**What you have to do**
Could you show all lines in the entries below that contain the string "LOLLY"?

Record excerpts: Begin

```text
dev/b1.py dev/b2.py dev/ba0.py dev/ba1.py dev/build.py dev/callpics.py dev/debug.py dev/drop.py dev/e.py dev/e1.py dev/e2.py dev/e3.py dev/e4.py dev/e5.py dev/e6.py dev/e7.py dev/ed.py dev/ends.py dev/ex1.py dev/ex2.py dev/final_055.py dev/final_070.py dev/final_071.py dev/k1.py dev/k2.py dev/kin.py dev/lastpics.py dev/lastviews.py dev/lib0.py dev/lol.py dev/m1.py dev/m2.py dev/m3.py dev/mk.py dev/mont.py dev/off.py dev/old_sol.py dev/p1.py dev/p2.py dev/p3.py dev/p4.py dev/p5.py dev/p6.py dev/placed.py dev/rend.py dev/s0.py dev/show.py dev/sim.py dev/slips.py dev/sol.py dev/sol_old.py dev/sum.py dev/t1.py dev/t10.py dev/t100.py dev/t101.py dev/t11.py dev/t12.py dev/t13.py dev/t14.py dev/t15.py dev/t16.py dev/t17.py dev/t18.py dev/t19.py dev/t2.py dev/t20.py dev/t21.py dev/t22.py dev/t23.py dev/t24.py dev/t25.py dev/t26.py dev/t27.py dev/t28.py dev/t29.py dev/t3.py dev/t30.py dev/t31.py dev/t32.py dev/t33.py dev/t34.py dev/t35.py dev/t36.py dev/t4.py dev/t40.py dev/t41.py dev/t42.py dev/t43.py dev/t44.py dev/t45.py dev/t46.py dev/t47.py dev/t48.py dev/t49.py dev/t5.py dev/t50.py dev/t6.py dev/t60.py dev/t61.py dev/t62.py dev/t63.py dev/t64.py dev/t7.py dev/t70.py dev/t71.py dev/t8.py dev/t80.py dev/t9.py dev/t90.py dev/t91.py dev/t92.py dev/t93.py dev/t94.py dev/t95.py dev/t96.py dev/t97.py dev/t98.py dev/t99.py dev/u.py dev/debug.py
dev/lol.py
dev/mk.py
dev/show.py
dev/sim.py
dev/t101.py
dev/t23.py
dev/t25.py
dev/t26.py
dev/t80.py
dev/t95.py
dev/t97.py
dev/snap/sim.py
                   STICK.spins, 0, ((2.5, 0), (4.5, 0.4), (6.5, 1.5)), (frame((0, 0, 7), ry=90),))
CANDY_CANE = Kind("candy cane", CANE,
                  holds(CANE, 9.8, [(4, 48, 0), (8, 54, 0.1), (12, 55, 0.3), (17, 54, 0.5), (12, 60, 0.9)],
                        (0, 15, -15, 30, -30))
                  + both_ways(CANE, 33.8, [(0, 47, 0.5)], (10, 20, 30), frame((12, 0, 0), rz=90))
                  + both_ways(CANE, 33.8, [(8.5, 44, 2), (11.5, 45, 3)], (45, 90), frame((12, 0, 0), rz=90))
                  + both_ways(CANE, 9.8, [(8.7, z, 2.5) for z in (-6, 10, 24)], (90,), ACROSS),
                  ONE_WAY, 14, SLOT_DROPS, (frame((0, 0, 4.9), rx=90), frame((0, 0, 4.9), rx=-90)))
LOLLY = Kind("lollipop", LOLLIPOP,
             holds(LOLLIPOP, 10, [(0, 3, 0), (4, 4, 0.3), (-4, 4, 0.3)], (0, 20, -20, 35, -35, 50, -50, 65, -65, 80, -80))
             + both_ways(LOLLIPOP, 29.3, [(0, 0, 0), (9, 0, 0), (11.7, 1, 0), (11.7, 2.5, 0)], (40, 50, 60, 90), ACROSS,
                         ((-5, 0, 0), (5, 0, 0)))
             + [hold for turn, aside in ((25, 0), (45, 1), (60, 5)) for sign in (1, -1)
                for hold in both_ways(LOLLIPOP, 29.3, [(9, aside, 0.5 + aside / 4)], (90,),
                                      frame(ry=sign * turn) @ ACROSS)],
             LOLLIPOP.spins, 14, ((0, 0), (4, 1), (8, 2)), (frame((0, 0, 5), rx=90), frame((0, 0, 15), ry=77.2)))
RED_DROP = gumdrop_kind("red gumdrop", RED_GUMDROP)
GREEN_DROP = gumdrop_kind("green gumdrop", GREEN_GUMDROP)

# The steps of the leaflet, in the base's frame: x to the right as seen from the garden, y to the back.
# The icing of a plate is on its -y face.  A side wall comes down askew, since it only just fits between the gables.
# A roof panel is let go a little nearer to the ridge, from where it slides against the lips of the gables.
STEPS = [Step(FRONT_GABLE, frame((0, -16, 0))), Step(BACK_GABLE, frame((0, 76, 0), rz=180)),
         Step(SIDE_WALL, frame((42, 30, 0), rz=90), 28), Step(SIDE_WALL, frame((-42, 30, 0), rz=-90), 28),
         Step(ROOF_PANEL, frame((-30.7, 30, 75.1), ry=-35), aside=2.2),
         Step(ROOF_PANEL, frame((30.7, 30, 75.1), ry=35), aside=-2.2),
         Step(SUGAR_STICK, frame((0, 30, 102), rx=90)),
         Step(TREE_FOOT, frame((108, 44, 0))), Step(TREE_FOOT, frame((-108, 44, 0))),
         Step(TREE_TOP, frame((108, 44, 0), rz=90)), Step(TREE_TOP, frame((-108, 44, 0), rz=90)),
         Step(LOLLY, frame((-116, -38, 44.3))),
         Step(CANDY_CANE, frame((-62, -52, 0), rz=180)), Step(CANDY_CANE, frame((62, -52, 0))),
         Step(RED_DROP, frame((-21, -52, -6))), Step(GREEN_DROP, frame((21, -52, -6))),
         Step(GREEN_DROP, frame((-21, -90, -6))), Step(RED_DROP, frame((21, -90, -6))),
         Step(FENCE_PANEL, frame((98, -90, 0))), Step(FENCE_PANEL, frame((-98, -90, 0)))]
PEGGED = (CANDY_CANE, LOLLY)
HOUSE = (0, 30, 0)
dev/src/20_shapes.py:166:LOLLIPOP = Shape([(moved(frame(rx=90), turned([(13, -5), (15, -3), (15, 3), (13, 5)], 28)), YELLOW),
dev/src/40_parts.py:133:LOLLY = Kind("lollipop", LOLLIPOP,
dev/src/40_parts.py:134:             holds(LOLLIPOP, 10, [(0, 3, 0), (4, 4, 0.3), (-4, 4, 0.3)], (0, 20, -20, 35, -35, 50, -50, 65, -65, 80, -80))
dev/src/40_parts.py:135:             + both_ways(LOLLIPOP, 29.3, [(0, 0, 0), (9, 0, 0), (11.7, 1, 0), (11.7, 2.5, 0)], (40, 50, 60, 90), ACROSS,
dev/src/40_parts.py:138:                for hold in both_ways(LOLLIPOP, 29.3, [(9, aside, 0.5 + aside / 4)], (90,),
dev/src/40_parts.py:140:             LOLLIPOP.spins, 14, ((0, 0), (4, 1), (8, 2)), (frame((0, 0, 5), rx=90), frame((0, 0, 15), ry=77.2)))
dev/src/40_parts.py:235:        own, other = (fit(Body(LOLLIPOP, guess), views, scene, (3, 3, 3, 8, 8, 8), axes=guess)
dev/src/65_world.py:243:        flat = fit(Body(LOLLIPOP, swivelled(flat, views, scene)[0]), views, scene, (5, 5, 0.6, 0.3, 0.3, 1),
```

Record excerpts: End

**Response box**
LOLLY = Kind("lollipop", LOLLIPOP,
         Step(LOLLY, frame((-116, -38, 44.3))),
PEGGED = (CANDY_CANE, LOLLY)
dev/src/40_parts.py:133:LOLLY = Kind("lollipop", LOLLIPOP,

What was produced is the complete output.